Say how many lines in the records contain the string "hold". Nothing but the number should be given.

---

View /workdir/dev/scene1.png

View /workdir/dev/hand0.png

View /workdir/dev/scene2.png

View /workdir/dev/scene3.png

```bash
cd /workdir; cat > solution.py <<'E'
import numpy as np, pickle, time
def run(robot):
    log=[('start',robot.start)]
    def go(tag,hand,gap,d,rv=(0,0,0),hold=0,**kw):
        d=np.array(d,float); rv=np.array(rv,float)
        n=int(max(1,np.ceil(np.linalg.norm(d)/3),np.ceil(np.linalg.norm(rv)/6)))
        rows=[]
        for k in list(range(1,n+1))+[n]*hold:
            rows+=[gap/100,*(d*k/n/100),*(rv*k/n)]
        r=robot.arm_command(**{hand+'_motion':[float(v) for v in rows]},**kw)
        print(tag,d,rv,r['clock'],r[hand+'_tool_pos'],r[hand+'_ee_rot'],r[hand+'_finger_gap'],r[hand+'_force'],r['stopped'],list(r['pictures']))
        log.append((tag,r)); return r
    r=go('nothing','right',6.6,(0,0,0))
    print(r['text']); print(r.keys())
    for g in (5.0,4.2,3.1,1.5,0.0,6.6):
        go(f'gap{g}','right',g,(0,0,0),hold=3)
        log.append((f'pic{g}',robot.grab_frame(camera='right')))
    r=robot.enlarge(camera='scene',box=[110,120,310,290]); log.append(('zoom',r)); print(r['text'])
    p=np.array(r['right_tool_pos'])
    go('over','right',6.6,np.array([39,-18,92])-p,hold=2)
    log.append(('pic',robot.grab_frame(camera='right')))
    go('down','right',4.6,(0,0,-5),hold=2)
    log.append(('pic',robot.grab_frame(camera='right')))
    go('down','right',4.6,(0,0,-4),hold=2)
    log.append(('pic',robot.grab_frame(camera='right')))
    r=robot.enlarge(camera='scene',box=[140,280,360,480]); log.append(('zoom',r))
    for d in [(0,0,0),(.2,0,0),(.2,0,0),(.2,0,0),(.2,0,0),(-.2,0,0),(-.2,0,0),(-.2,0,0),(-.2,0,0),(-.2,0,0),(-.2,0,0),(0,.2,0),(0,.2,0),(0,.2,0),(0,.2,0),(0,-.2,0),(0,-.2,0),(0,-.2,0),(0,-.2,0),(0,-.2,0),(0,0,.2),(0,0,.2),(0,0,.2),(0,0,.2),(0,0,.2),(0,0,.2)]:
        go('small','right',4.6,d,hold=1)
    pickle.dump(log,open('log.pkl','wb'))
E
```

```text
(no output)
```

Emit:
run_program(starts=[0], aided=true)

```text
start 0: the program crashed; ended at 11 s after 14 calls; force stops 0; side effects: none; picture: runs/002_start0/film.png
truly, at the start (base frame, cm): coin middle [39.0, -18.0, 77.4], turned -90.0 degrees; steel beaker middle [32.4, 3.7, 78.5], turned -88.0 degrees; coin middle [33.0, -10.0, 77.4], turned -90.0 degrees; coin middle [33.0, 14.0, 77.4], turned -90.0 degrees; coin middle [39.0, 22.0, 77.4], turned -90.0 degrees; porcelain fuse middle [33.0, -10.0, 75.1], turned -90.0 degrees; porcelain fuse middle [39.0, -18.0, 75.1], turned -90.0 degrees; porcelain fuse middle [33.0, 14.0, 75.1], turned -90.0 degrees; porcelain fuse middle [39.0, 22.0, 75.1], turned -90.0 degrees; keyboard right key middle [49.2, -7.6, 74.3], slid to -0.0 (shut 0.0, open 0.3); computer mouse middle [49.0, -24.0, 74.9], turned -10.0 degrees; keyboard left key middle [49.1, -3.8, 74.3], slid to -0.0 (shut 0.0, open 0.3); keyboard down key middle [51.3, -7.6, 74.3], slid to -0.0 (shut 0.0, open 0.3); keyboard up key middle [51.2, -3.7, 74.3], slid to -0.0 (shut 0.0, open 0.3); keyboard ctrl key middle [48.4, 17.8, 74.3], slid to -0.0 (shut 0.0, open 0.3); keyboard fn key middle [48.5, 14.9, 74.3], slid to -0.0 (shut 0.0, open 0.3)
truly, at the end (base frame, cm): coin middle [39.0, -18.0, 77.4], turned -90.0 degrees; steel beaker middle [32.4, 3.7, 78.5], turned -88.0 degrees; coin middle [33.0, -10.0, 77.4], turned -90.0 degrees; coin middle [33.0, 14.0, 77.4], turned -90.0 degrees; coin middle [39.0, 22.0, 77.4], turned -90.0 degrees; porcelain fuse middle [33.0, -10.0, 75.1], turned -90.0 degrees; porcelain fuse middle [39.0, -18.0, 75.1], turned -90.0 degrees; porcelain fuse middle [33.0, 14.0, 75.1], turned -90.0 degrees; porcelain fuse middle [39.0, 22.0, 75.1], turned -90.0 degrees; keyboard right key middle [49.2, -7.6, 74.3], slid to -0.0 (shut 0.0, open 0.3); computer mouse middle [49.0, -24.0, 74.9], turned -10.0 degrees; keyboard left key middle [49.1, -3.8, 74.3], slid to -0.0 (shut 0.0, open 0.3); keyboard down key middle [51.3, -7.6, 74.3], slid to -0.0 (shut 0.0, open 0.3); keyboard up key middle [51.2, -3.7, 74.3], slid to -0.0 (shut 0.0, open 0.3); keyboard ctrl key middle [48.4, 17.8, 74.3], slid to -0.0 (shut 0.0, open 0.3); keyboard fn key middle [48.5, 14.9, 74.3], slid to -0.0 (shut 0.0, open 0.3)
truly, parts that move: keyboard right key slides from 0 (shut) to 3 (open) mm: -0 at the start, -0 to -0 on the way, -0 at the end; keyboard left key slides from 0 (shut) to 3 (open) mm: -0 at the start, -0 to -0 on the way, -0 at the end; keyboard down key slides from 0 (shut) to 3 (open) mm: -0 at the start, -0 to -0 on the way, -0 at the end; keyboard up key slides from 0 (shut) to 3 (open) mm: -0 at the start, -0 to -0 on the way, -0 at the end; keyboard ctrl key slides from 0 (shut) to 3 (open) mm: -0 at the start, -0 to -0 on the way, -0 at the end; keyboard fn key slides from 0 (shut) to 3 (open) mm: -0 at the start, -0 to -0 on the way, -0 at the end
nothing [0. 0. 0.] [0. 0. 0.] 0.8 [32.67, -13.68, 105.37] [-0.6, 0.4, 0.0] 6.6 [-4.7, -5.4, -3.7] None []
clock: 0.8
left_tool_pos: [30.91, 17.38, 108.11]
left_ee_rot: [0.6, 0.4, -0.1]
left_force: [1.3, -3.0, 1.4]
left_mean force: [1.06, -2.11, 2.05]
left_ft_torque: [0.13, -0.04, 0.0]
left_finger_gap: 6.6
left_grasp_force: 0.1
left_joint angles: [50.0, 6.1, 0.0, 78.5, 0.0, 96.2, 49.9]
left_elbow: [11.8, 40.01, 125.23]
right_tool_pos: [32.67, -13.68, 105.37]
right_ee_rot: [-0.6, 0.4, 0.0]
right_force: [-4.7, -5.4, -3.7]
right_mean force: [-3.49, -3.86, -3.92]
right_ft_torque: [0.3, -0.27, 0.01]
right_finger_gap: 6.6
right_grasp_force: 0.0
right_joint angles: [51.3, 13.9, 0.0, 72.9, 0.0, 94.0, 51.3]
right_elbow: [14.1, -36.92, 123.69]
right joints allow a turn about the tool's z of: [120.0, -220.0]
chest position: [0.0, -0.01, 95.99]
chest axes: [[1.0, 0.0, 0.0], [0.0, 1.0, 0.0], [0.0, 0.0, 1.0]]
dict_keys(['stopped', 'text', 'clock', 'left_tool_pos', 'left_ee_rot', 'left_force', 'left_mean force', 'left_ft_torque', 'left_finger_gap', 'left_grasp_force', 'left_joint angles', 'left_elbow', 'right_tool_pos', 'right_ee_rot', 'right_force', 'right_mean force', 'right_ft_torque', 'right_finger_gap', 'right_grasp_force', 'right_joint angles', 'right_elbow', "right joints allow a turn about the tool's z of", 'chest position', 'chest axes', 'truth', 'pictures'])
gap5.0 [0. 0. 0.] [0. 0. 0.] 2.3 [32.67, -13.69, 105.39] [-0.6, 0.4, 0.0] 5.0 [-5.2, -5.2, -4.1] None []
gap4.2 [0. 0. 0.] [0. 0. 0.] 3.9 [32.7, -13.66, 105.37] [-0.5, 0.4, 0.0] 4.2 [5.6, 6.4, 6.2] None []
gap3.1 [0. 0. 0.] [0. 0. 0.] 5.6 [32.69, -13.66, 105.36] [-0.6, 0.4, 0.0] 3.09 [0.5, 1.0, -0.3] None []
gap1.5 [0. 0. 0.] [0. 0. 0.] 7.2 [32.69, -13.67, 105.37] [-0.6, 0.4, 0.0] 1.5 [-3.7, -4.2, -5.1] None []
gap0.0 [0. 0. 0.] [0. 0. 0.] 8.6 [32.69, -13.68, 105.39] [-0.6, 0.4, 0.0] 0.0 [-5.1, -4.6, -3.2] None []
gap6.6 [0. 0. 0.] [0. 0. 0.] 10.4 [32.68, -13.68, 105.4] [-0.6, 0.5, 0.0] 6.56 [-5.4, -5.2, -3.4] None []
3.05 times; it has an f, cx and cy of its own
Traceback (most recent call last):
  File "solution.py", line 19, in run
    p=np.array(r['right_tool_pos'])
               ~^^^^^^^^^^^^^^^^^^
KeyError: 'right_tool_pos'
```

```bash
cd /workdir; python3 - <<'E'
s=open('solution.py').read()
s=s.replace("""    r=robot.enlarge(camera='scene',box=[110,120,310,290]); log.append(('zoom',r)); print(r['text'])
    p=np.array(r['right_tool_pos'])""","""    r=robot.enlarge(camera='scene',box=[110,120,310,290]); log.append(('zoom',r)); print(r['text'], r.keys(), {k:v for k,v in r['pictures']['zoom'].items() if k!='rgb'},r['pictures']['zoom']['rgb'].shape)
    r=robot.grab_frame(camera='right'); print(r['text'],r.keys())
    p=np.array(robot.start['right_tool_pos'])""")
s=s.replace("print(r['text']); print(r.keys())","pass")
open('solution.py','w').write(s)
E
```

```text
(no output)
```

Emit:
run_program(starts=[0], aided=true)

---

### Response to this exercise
7